Reflexos no Vidro Quebrado

A manhã seguinte no Colégio High Seoul surgiu envolta em uma névoa densa, como se o próprio clima estivesse tentando esconder os segredos que os corredores guardavam. Para Park Jimin, a noite havia sido curta. Cada vez que fechava os olhos, a voz de barítono de Jungkook ecoava em sua mente, um lembrete constante de que o perigo tinha um rosto — e um rosto terrivelmente hipnotizante.

Jimin caminhava em direção ao seu armário, sentindo o peso do caderno de desenhos dentro da mochila.
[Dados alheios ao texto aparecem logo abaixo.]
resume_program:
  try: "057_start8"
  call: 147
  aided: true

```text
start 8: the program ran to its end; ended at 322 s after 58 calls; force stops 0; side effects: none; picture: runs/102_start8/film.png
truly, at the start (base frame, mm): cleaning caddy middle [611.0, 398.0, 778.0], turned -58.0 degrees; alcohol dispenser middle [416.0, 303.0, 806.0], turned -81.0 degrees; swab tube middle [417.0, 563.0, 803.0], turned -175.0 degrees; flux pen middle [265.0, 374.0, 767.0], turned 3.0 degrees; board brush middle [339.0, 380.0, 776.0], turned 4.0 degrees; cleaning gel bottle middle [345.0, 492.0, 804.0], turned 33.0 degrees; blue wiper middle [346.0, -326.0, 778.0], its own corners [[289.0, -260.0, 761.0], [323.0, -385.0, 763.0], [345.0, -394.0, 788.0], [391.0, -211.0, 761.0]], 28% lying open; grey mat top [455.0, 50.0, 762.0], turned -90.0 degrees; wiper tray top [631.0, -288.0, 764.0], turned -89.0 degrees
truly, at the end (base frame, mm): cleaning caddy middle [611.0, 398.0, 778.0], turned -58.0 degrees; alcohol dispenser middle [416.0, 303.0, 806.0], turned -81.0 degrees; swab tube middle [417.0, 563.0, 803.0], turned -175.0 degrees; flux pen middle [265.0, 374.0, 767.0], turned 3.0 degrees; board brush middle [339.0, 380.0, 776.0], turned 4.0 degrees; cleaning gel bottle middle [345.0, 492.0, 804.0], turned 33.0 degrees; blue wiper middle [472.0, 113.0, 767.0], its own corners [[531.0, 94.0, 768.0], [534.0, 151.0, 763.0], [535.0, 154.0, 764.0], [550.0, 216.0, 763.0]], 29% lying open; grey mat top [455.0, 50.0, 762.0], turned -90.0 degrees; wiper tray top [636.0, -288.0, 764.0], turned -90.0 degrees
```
Ele se sentia exposto. Agora que Jungkook sabia de sua existência, o anonimato que o protegia parecia ter evaporado. Ele tentava manter a cabeça baixa, mas seus olhos, traidores, buscavam constantemente por aquela silhueta imponente entre a multidão de uniformes perfeitamente alinhados.

— Você está parecendo um passarinho assustado hoje, Jiminie — comentou Taehyung, surgindo ao seu lado e passando um braço pelos ombros do menor. — Relaxa. O Jeon provavelmente já esqueceu que você existe. Pessoas como ele não perdem tempo com quem não podem esmagar.

Jimin forçou um sorriso, embora a palavra "esmagar" tivesse causado um calafrio desconfortável em sua nuca.

— Eu espero que sim, Tae. Só quero que as coisas voltem ao normal.

Mas o "normal" de Jimin foi interrompido assim que ele abriu seu armário. Um pequeno pedaço de papel, arrancado de forma grosseira de um caderno, caiu aos seus pés. Jimin franziu o cenho e se abaixou para pegá-lo. Não havia nome, apenas uma frase escrita com uma caligrafia agressiva, mas estranhamente elegante: "A gaiola de vidro é mais fácil de quebrar do que você imagina. Pare de olhar para o que não entende."

O coração de Jimin deu um solavanco. Ele não precisava de uma assinatura para saber quem havia escrito aquilo.

— O que é isso? — Taehyung tentou espiar, mas Jimin rapidamente amassou o papel e o guardou no bolso.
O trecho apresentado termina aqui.